Было темно; я сидел в своей комнате, где Капта уже разложил для меня циновку, на которой я спал; я сидел в темноте, потому что мне не хотелось зажигать светильник. Взошла луна, большая и яркая, но все еще не совсем полная, и я ненавидел луну за то, что она должна была разлучить меня с той единственной, которая была мне сестрой. Я также ненавидел себя за слабость и робость, за неопределенность своих собственных желаний. В это время открылась дверь и осторожно вошла Минея. Она была одета уже не по критской моде, на ней было то самое простое платье, в котором она танцевала перед могущественными и простыми людьми разных стран, а ее волосы были перевязаны золотой лентой.
— Минея! — воскликнул я в изумлении. — Почему ты пришла? Я думал, ты готовишься для своего бога.
Она сказала:
— Говори тише, ибо я не хочу, чтобы кто-нибудь услышал нас.
Она села напротив меня и, пристально глядя на луну, продолжала странным голосом:
— Мне не нравится место, где я сплю, в жилище быков, и я не так счастлива среди моих друзей, как некогда. Но зачем я пришла посетить тебя в этой портовой гостинице, чего мне совсем не подобало делать, не могу тебе сказать. Однако, если ты хочешь спать, я не стану мешать тебе и уйду.

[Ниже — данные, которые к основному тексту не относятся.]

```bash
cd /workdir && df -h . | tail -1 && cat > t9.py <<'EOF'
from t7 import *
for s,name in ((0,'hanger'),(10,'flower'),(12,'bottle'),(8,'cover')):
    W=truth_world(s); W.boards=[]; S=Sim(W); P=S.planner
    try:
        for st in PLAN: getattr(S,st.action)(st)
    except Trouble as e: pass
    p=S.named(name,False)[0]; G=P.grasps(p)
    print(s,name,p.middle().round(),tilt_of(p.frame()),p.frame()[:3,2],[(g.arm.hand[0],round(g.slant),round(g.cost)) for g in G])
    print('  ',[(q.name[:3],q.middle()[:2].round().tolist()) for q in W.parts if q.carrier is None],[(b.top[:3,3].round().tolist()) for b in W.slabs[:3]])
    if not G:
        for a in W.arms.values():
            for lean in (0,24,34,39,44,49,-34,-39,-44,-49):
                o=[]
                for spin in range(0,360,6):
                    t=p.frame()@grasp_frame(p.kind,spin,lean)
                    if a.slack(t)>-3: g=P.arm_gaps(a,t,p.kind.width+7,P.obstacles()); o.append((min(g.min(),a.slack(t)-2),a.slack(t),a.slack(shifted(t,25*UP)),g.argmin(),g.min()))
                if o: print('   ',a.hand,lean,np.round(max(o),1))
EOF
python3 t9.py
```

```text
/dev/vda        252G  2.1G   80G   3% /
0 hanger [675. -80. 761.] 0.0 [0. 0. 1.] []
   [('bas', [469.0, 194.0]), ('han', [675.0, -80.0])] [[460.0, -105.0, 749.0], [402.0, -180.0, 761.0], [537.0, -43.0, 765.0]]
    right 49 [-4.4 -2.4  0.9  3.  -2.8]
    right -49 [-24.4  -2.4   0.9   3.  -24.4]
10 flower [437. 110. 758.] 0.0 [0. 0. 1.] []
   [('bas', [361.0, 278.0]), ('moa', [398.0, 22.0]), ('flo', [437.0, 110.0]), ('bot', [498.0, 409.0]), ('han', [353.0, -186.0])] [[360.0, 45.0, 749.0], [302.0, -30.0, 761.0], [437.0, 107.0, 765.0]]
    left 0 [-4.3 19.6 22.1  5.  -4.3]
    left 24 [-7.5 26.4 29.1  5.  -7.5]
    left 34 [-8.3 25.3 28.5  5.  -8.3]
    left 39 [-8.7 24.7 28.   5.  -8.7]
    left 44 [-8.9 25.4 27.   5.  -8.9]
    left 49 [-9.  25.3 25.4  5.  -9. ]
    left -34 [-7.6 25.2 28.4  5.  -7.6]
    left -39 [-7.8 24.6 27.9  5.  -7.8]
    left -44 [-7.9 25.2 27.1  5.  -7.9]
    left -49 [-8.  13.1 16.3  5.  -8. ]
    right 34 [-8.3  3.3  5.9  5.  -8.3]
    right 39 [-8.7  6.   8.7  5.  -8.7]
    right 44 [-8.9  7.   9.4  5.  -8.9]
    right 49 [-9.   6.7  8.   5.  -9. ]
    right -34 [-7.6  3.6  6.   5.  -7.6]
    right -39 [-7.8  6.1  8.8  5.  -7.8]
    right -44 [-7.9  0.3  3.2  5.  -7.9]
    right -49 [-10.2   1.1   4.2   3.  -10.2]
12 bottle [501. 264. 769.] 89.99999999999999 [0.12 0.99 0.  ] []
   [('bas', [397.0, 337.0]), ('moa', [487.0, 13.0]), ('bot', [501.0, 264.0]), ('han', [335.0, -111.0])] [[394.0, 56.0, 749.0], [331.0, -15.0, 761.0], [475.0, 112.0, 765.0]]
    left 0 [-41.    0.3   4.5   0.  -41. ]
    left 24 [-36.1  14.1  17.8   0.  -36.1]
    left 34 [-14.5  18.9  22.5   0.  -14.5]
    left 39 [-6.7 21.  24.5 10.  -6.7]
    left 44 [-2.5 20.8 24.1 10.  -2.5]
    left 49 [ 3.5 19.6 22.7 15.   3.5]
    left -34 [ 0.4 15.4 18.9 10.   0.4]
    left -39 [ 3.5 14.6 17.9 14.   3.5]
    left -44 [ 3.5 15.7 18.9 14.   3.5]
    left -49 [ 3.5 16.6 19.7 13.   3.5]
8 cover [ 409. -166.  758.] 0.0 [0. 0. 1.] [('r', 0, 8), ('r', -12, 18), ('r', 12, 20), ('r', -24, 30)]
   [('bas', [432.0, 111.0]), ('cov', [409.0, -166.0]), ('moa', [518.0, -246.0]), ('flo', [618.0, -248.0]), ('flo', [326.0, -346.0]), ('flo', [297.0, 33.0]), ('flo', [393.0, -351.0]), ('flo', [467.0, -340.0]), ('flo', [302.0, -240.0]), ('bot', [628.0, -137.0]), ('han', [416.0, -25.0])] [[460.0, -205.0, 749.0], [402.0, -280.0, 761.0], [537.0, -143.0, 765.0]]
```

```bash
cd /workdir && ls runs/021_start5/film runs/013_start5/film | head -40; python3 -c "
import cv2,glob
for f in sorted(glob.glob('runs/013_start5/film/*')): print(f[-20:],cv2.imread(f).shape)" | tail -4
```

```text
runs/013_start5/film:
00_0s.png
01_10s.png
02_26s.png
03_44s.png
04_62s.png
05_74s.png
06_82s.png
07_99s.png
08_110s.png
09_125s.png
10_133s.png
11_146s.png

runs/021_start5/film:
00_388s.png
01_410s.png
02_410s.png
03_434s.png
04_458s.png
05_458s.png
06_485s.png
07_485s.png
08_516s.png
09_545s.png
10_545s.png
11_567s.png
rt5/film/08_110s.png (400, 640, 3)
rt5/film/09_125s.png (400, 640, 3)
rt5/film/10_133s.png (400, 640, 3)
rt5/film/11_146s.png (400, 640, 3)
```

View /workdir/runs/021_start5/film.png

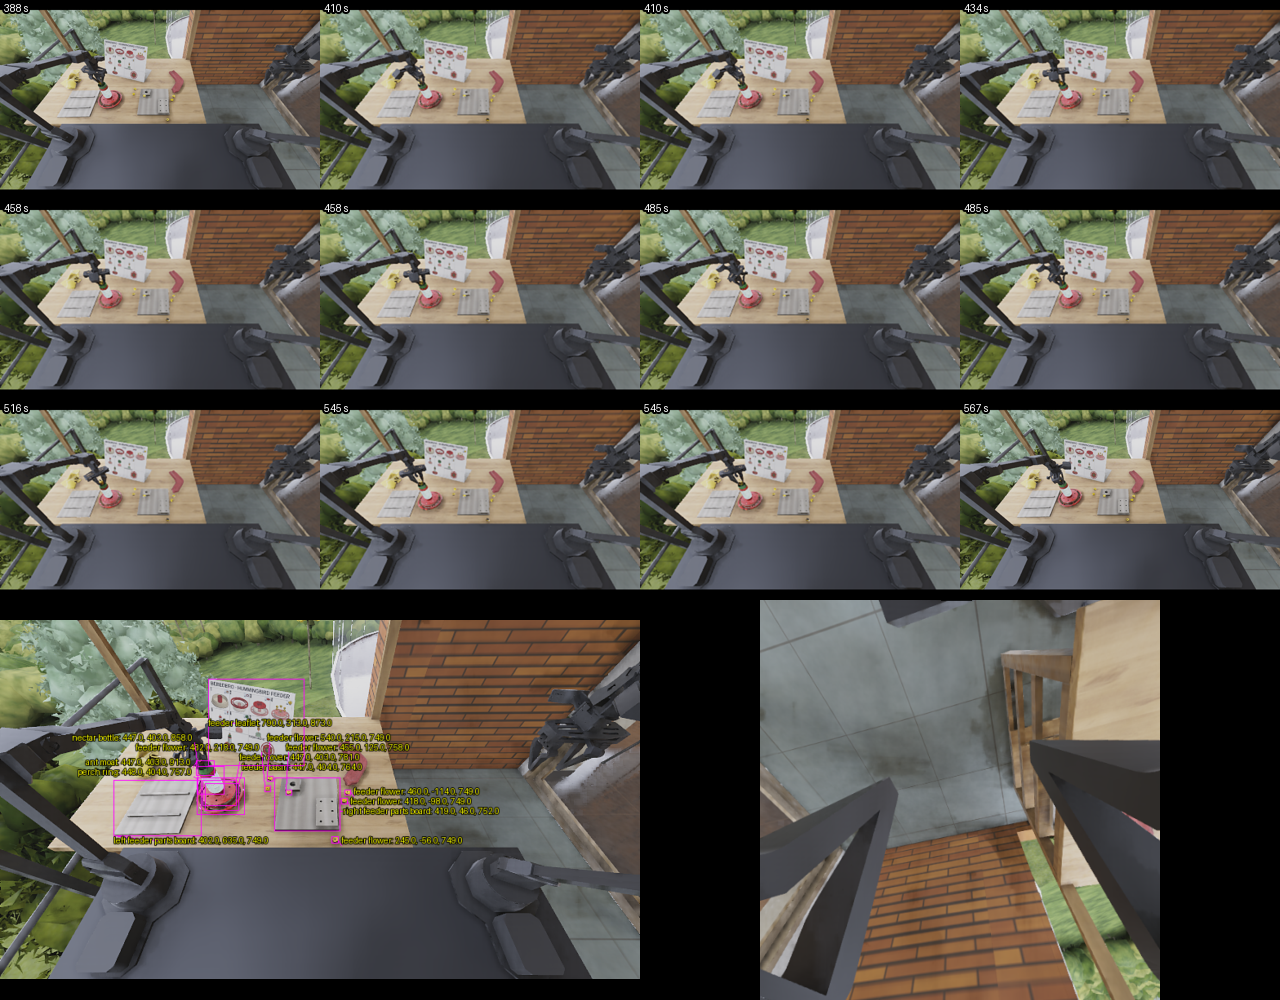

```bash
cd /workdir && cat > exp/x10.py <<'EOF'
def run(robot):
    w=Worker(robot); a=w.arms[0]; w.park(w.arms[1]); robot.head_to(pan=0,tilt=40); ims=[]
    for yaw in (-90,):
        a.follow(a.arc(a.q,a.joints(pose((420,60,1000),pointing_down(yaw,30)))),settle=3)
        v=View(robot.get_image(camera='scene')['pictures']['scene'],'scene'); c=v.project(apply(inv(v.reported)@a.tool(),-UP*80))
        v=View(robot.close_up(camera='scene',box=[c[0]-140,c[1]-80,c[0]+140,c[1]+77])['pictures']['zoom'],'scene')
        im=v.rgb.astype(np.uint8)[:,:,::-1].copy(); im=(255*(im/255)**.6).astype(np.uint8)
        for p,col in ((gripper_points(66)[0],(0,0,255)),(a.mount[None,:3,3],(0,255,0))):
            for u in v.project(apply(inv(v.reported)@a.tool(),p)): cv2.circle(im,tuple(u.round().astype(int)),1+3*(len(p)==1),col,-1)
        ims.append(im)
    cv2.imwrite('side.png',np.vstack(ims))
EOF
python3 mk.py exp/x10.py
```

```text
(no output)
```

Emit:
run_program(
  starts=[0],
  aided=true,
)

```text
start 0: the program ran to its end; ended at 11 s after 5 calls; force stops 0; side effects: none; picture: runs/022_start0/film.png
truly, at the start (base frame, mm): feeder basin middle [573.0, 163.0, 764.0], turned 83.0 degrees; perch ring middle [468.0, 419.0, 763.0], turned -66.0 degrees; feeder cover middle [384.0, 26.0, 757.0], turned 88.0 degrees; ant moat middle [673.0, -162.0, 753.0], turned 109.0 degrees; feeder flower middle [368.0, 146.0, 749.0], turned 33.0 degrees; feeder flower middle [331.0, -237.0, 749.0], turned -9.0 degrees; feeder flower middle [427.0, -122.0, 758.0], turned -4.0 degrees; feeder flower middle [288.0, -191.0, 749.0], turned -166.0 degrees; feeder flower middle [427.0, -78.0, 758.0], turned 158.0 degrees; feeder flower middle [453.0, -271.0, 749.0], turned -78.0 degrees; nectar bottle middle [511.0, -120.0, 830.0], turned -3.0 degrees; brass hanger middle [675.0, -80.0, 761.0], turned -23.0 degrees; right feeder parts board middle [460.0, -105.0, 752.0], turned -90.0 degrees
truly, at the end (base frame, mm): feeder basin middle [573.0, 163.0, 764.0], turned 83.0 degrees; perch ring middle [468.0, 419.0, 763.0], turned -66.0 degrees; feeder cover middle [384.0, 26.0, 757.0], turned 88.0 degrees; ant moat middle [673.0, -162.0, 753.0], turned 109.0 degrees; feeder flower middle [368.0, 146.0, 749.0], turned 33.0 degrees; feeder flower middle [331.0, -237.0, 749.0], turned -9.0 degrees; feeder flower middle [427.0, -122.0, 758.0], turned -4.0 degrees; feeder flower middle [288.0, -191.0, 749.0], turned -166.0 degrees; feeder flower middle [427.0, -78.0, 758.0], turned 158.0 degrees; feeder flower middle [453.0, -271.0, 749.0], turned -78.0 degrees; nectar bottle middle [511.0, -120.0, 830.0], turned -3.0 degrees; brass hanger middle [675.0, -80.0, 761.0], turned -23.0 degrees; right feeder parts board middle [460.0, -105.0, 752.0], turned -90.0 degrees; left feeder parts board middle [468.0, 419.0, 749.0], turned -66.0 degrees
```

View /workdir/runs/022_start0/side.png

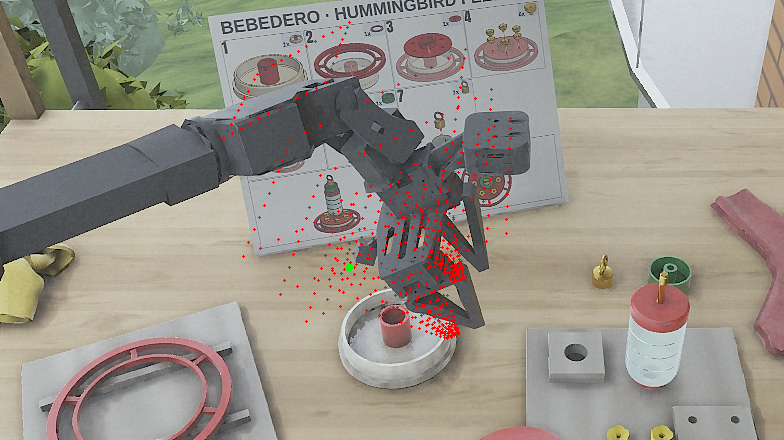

Я не могла спать и тосковала о прежнем запахе лекарств и трав; мне хотелось еще раз отодрать Капта за уши и за волосы за тот вздор, который он мелет. Странствия и чужеземцы настолько увлекли меня, что я больше не чувствую себя дома среди быков; меня не радуют рукоплескания на поле, и я не стремлюсь даже так страстно, как прежде, в обитель бога. Разговоры об этом вокруг меня напоминают мне речь неразумных детей, их веселье подобно морской пене, выброшенной на берег, и их радости — не мои радости. В моем сердце пустота и в голове то же; там нет ни одной мысли, которую я могу назвать своей собственной. От всего больно, и никогда в жизни я так не страдала. Поэтому я прошу тебя подержать снова мои руки, как ты это обычно делал. Мне не страшно никакое зло, даже смерть, пока ты держишь мои руки, Синухе, хотя я слишком хорошо знаю, что ты предпочел бы смотреть на более полных и более красивых женщин, чем я, и держать их руки.
Я сказал ей:
— Минея, сестра моя! Мое детство и юность походили на чистый, глубоководный ручей. Моя зрелость была полноводной рекой, которая растекалась все шире, пока не превратилась в грязную стоячую лужу. Но, когда ты пришла ко мне, Минея, воды вновь слились и радостно устремились в глубокое русло, очищая мою душу. Мир улыбнулся мне, а зло отошло само собой. Благодаря тебе я познал добро: я лечил больных, не ожидая подарков, и боги тьмы утратили власть надо мной. Вот что означал твой приход. Теперь, когда ты уходишь, с тобой уходит и свет, и в душе моей пустота. Я никому больше не желаю добра. Я ненавижу людей и ненавижу богов и не хочу больше слышать о них.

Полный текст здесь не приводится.